Even in states that are less competitive
for Republicans, Trump’s faulty political judgment could artificially reduce
the gains the GOP expects in November. Retaining Maryland’s statehouse after
two consecutive terms of Republican governance would be a heavy lift, but at
the top of the ticket is Dan Cox, a January 6 rally attendee who called Mike Pence a “traitor.” He could
represent a drag on GOP candidates farther down the ballot.
In a midterm election year in which voters
had not expressed a clear preference for one party over another, Republican
primary voters’ unforced errors would cost the party dearly. And yet, this is
not such a year. This year’s tailwinds could sweep many of these candidates
into office despite their obvious flaws.
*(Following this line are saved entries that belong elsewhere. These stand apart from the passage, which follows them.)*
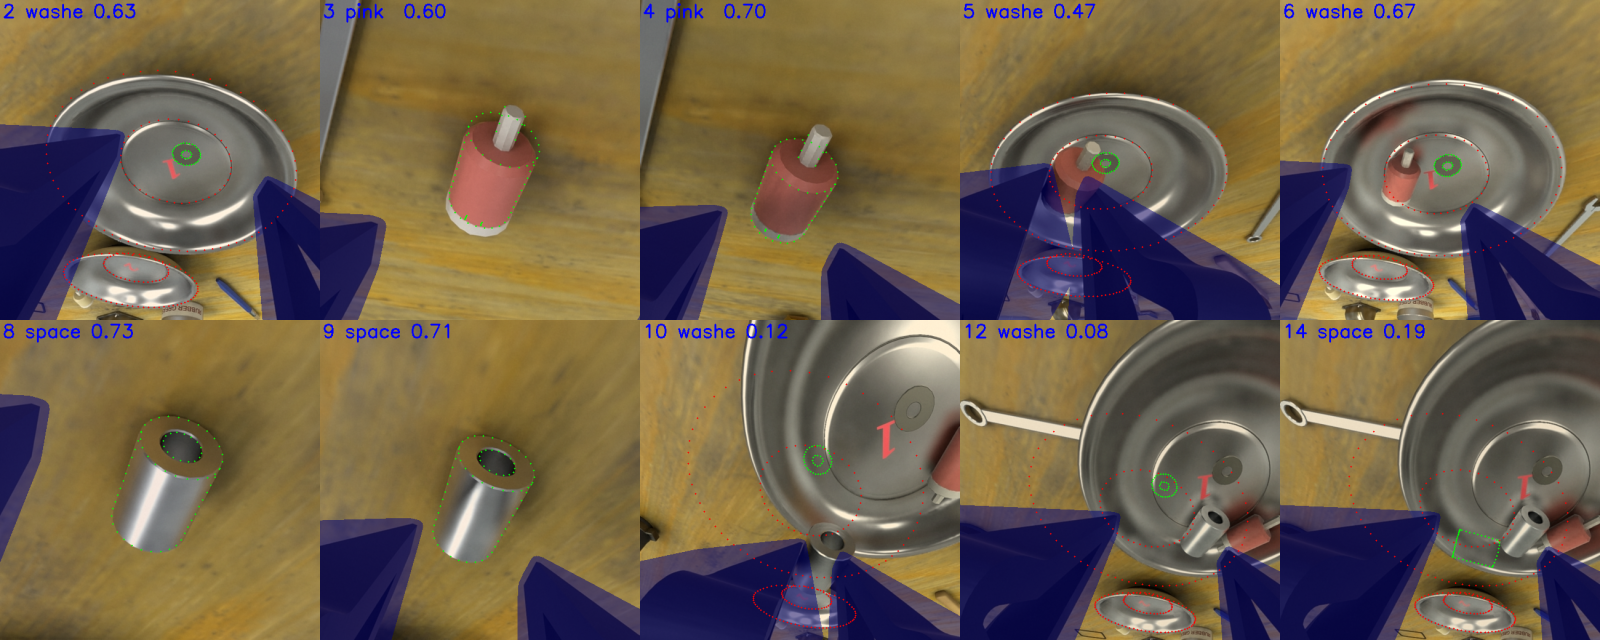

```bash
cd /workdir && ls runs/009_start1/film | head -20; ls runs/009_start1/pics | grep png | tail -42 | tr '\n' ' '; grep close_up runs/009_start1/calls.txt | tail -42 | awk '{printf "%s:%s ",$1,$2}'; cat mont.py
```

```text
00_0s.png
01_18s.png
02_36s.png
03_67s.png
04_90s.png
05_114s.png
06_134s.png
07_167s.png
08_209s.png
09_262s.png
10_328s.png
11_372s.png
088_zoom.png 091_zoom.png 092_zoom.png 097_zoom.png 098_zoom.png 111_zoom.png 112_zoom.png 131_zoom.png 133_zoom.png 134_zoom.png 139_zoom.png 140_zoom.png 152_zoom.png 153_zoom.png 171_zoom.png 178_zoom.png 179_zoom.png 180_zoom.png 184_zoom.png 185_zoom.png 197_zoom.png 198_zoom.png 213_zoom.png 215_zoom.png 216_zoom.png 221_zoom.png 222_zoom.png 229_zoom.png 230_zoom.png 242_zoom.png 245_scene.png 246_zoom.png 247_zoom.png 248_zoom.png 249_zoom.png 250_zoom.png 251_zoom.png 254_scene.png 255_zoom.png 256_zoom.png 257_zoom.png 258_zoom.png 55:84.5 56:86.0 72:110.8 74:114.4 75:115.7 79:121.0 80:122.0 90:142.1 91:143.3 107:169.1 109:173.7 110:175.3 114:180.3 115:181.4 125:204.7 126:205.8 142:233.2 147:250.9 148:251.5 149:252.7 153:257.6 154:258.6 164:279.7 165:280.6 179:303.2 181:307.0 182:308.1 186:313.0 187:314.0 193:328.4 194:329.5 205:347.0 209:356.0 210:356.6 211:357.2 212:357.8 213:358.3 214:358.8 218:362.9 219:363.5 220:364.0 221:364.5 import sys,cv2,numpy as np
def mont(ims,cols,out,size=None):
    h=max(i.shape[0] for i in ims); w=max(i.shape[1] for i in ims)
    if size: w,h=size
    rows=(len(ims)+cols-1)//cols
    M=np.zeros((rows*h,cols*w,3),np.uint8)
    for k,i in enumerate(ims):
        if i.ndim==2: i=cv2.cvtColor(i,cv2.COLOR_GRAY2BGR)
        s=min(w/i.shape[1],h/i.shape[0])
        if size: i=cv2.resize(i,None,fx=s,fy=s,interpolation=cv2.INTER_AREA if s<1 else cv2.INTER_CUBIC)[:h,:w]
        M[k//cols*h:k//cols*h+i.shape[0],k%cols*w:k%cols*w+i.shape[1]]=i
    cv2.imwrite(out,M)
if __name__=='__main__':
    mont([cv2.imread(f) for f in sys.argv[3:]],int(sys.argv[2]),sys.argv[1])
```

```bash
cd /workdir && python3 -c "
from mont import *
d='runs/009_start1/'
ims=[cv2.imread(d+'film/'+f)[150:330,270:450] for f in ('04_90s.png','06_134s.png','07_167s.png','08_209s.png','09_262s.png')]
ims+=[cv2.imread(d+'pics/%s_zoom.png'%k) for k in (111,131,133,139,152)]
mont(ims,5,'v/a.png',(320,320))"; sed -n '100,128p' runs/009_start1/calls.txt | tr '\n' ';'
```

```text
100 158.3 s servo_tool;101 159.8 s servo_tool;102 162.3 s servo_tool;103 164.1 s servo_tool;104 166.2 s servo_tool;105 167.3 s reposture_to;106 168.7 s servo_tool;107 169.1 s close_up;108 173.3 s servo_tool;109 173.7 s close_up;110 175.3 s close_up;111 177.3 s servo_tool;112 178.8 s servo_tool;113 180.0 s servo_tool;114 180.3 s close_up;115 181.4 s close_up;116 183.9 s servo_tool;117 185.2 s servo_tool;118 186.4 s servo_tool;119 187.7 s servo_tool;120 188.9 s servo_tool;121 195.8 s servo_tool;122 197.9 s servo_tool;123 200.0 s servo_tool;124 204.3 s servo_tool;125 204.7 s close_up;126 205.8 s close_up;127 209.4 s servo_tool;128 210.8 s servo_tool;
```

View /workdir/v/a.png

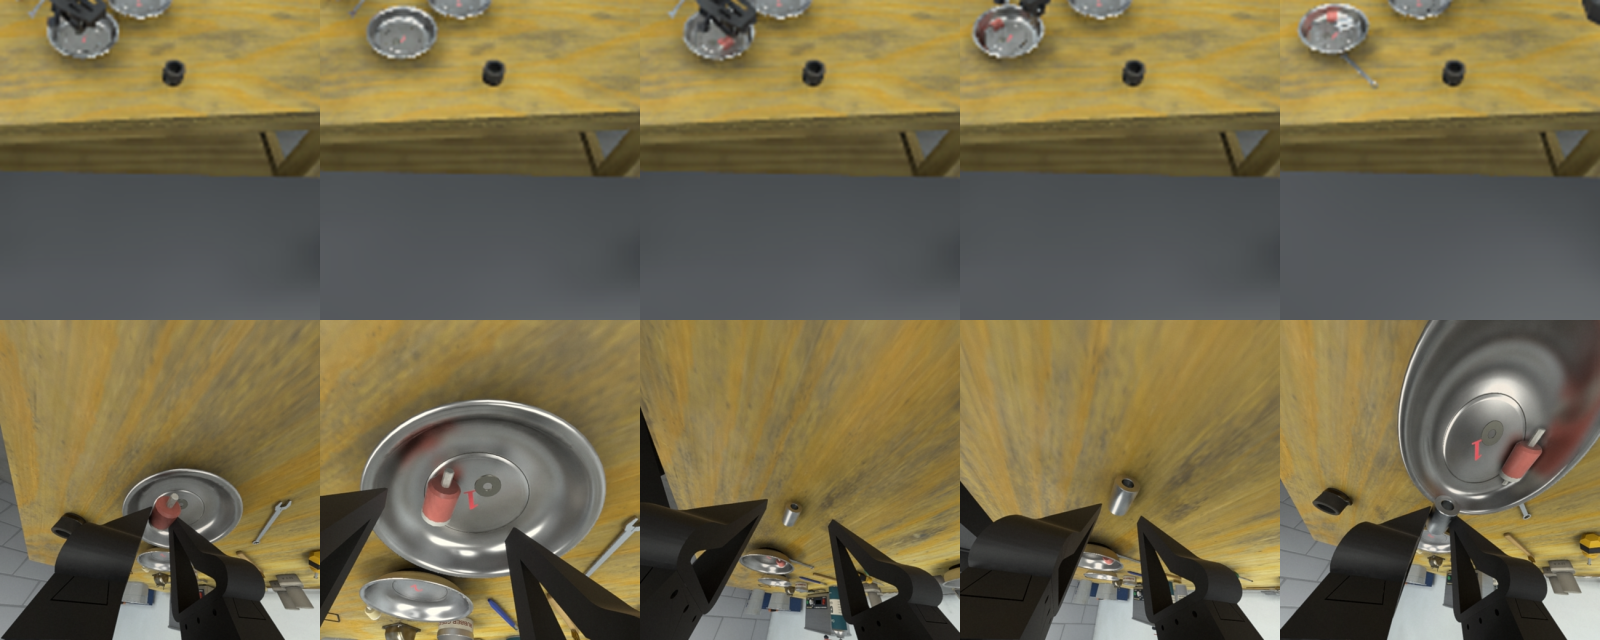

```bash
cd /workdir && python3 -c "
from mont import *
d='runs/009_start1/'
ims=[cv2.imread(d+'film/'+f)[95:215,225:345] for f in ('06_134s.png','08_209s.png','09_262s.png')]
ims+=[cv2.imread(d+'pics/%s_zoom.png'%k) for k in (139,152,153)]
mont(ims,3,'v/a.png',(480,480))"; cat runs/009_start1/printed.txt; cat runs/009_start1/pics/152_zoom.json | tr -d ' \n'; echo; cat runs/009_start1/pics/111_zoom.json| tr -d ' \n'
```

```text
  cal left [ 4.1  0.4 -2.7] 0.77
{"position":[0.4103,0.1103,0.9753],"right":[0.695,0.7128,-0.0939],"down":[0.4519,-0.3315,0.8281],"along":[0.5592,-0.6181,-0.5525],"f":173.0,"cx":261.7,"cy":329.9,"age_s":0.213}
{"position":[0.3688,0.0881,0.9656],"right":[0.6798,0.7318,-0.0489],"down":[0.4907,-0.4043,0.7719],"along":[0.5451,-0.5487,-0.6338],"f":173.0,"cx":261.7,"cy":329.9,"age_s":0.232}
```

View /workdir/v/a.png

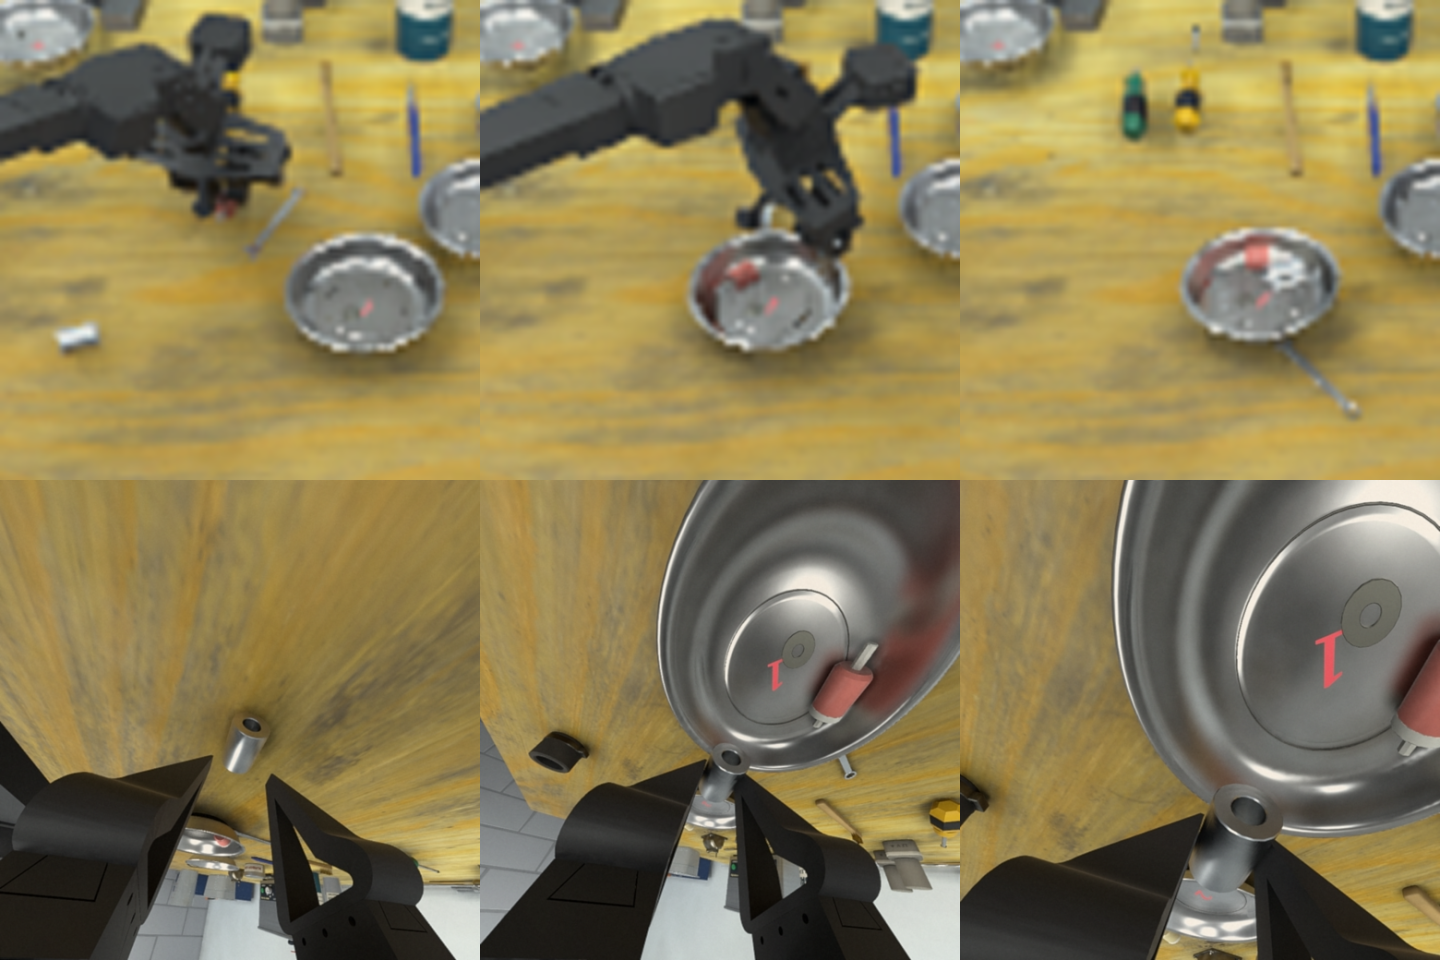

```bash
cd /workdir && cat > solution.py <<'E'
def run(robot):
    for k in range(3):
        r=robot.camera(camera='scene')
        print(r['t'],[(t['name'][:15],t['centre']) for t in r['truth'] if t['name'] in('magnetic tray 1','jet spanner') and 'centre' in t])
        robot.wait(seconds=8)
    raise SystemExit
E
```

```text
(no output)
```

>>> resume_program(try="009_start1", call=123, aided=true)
As Cook Political Report’s Amy Walter
observed, “there’s nothing new about a late summer
‘reassessment’ of midterm assumptions.”
Nevertheless, questionable candidate
selection cost the GOP winnable statewide seats in prior wave years in which
the the party made inroads into dark blue states. In 2010 (Colorado’s Ken Buck,
Connecticut’s Linda McMahon, and Nevada’s Sharron Angle) and in 2014
(Michigan’s Terri Lynn Land and erstwhile Massachusetts Sen. Scott Brown’s
challenge to New Hampshire’s Jeanne Shaheen), the GOP squandered the chance to
fully realize the moment’s potential. That history seems to be repeating in 2022.